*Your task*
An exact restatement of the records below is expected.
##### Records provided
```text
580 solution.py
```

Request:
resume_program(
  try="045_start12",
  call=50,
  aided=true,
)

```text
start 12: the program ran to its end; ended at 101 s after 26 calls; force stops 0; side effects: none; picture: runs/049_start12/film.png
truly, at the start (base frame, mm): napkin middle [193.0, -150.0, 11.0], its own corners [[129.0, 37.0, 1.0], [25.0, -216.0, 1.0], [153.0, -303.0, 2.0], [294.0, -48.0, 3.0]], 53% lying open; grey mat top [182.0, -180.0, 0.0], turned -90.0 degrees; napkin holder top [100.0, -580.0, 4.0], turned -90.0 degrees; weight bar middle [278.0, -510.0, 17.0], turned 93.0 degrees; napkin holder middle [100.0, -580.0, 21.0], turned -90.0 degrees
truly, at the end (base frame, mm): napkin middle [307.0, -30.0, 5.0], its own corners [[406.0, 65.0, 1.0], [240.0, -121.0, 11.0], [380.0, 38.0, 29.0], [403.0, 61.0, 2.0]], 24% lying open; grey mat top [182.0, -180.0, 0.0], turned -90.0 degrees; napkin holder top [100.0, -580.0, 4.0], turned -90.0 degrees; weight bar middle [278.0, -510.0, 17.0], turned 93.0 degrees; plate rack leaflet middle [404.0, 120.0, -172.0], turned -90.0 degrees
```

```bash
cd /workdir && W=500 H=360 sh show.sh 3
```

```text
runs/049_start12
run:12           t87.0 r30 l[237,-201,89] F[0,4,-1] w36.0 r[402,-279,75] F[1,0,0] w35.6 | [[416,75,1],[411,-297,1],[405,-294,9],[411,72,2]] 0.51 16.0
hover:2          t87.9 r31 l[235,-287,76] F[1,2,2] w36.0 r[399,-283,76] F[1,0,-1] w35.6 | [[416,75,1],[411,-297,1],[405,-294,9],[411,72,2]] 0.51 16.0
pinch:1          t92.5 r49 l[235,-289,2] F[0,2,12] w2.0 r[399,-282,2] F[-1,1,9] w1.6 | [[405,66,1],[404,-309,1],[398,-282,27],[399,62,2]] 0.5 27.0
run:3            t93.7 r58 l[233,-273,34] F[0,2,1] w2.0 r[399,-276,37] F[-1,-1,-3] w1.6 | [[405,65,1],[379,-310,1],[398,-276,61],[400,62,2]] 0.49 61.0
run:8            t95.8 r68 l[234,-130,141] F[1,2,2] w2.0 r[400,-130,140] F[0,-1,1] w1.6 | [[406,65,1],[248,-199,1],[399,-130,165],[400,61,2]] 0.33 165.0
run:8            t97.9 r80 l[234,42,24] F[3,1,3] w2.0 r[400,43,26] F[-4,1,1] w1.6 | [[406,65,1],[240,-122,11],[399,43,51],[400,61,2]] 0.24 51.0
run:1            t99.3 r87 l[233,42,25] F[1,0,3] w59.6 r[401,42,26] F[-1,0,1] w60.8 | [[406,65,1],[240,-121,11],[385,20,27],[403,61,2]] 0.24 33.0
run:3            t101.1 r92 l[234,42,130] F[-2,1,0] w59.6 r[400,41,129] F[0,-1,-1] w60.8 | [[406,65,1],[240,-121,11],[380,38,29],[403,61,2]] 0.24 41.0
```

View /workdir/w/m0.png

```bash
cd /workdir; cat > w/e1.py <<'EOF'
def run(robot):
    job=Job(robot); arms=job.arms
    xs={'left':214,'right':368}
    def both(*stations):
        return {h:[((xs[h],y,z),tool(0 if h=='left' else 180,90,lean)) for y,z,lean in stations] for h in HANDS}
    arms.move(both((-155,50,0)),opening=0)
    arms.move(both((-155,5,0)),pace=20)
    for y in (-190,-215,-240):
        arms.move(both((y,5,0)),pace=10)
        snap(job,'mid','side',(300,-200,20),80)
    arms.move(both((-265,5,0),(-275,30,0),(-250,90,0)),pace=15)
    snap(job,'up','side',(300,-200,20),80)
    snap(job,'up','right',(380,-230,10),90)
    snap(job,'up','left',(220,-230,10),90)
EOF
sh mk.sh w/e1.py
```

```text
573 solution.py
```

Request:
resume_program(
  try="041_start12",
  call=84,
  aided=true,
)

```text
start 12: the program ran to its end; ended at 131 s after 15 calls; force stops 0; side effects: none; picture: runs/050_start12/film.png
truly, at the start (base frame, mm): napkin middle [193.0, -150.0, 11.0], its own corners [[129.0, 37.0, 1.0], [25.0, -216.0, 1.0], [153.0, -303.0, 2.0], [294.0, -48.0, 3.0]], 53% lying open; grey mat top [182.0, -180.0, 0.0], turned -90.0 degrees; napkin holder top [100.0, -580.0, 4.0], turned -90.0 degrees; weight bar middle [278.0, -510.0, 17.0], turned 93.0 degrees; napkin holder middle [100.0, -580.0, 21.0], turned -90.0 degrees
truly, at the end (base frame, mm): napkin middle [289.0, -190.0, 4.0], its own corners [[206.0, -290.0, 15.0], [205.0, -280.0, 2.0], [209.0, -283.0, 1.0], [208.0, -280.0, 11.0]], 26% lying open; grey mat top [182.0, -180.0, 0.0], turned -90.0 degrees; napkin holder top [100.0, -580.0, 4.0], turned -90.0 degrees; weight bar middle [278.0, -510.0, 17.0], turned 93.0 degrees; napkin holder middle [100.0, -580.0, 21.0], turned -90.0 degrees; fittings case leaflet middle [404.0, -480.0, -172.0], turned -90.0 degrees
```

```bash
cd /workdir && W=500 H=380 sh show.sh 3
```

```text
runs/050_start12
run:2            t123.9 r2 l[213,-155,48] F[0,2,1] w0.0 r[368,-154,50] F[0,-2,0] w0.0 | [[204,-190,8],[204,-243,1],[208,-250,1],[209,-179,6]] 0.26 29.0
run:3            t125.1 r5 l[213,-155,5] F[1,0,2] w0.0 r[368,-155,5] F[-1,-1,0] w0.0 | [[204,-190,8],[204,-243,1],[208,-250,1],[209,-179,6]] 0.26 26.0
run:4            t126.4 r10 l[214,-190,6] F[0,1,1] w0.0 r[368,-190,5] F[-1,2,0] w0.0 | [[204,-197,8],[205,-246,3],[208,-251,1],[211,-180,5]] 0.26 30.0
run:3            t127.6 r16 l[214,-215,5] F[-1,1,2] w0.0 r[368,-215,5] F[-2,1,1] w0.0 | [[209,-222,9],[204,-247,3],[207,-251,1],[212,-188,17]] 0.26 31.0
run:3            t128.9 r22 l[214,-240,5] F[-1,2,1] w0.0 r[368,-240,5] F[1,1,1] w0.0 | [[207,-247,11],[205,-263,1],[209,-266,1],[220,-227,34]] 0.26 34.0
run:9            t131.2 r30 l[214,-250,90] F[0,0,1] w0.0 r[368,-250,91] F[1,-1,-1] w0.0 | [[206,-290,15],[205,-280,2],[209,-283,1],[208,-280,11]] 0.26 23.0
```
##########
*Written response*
```text
580 solution.py
```

Request:
resume_program(
  try="045_start12",
  call=50,
  aided=true,
)

```text
start 12: the program ran to its end; ended at 101 s after 26 calls; force stops 0; side effects: none; picture: runs/049_start12/film.png
truly, at the start (base frame, mm): napkin middle [193.0, -150.0, 11.0], its own corners [[129.0, 37.0, 1.0], [25.0, -216.0, 1.0], [153.0, -303.0, 2.0], [294.0, -48.0, 3.0]], 53% lying open; grey mat top [182.0, -180.0, 0.0], turned -90.0 degrees; napkin holder top [100.0, -580.0, 4.0], turned -90.0 degrees; weight bar middle [278.0, -510.0, 17.0], turned 93.0 degrees; napkin holder middle [100.0, -580.0, 21.0], turned -90.0 degrees
truly, at the end (base frame, mm): napkin middle [307.0, -30.0, 5.0], its own corners [[406.0, 65.0, 1.0], [240.0, -121.0, 11.0], [380.0, 38.0, 29.0], [403.0, 61.0, 2.0]], 24% lying open; grey mat top [182.0, -180.0, 0.0], turned -90.0 degrees; napkin holder top [100.0, -580.0, 4.0], turned -90.0 degrees; weight bar middle [278.0, -510.0, 17.0], turned 93.0 degrees; plate rack leaflet middle [404.0, 120.0, -172.0], turned -90.0 degrees
```

```bash
cd /workdir && W=500 H=360 sh show.sh 3
```

```text
runs/049_start12
run:12           t87.0 r30 l[237,-201,89] F[0,4,-1] w36.0 r[402,-279,75] F[1,0,0] w35.6 | [[416,75,1],[411,-297,1],[405,-294,9],[411,72,2]] 0.51 16.0
hover:2          t87.9 r31 l[235,-287,76] F[1,2,2] w36.0 r[399,-283,76] F[1,0,-1] w35.6 | [[416,75,1],[411,-297,1],[405,-294,9],[411,72,2]] 0.51 16.0
pinch:1          t92.5 r49 l[235,-289,2] F[0,2,12] w2.0 r[399,-282,2] F[-1,1,9] w1.6 | [[405,66,1],[404,-309,1],[398,-282,27],[399,62,2]] 0.5 27.0
run:3            t93.7 r58 l[233,-273,34] F[0,2,1] w2.0 r[399,-276,37] F[-1,-1,-3] w1.6 | [[405,65,1],[379,-310,1],[398,-276,61],[400,62,2]] 0.49 61.0
run:8            t95.8 r68 l[234,-130,141] F[1,2,2] w2.0 r[400,-130,140] F[0,-1,1] w1.6 | [[406,65,1],[248,-199,1],[399,-130,165],[400,61,2]] 0.33 165.0
run:8            t97.9 r80 l[234,42,24] F[3,1,3] w2.0 r[400,43,26] F[-4,1,1] w1.6 | [[406,65,1],[240,-122,11],[399,43,51],[400,61,2]] 0.24 51.0
run:1            t99.3 r87 l[233,42,25] F[1,0,3] w59.6 r[401,42,26] F[-1,0,1] w60.8 | [[406,65,1],[240,-121,11],[385,20,27],[403,61,2]] 0.24 33.0
run:3            t101.1 r92 l[234,42,130] F[-2,1,0] w59.6 r[400,41,129] F[0,-1,-1] w60.8 | [[406,65,1],[240,-121,11],[380,38,29],[403,61,2]] 0.24 41.0
```

View /workdir/w/m0.png

```bash
cd /workdir; cat > w/e1.py <<'EOF'
def run(robot):
    job=Job(robot); arms=job.arms
    xs={'left':214,'right':368}
    def both(*stations):
        return {h:[((xs[h],y,z),tool(0 if h=='left' else 180,90,lean)) for y,z,lean in stations] for h in HANDS}
    arms.move(both((-155,50,0)),opening=0)
    arms.move(both((-155,5,0)),pace=20)
    for y in (-190,-215,-240):
        arms.move(both((y,5,0)),pace=10)
        snap(job,'mid','side',(300,-200,20),80)
    arms.move(both((-265,5,0),(-275,30,0),(-250,90,0)),pace=15)
    snap(job,'up','side',(300,-200,20),80)
    snap(job,'up','right',(380,-230,10),90)
    snap(job,'up','left',(220,-230,10),90)
EOF
sh mk.sh w/e1.py
```

```text
573 solution.py
```

Request:
resume_program(
  try="041_start12",
  call=84,
  aided=true,
)

```text
start 12: the program ran to its end; ended at 131 s after 15 calls; force stops 0; side effects: none; picture: runs/050_start12/film.png
truly, at the start (base frame, mm): napkin middle [193.0, -150.0, 11.0], its own corners [[129.0, 37.0, 1.0], [25.0, -216.0, 1.0], [153.0, -303.0, 2.0], [294.0, -48.0, 3.0]], 53% lying open; grey mat top [182.0, -180.0, 0.0], turned -90.0 degrees; napkin holder top [100.0, -580.0, 4.0], turned -90.0 degrees; weight bar middle [278.0, -510.0, 17.0], turned 93.0 degrees; napkin holder middle [100.0, -580.0, 21.0], turned -90.0 degrees
truly, at the end (base frame, mm): napkin middle [289.0, -190.0, 4.0], its own corners [[206.0, -290.0, 15.0], [205.0, -280.0, 2.0], [209.0, -283.0, 1.0], [208.0, -280.0, 11.0]], 26% lying open; grey mat top [182.0, -180.0, 0.0], turned -90.0 degrees; napkin holder top [100.0, -580.0, 4.0], turned -90.0 degrees; weight bar middle [278.0, -510.0, 17.0], turned 93.0 degrees; napkin holder middle [100.0, -580.0, 21.0], turned -90.0 degrees; fittings case leaflet middle [404.0, -480.0, -172.0], turned -90.0 degrees
```

```bash
cd /workdir && W=500 H=380 sh show.sh 3
```

```text
runs/050_start12
run:2            t123.9 r2 l[213,-155,48] F[0,2,1] w0.0 r[368,-154,50] F[0,-2,0] w0.0 | [[204,-190,8],[204,-243,1],[208,-250,1],[209,-179,6]] 0.26 29.0
run:3            t125.1 r5 l[213,-155,5] F[1,0,2] w0.0 r[368,-155,5] F[-1,-1,0] w0.0 | [[204,-190,8],[204,-243,1],[208,-250,1],[209,-179,6]] 0.26 26.0
run:4            t126.4 r10 l[214,-190,6] F[0,1,1] w0.0 r[368,-190,5] F[-1,2,0] w0.0 | [[204,-197,8],[205,-246,3],[208,-251,1],[211,-180,5]] 0.26 30.0
run:3            t127.6 r16 l[214,-215,5] F[-1,1,2] w0.0 r[368,-215,5] F[-2,1,1] w0.0 | [[209,-222,9],[204,-247,3],[207,-251,1],[212,-188,17]] 0.26 31.0
run:3            t128.9 r22 l[214,-240,5] F[-1,2,1] w0.0 r[368,-240,5] F[1,1,1] w0.0 | [[207,-247,11],[205,-263,1],[209,-266,1],[220,-227,34]] 0.26 34.0
run:9            t131.2 r30 l[214,-250,90] F[0,0,1] w0.0 r[368,-250,91] F[1,-1,-1] w0.0 | [[206,-290,15],[205,-280,2],[209,-283,1],[208,-280,11]] 0.26 23.0
```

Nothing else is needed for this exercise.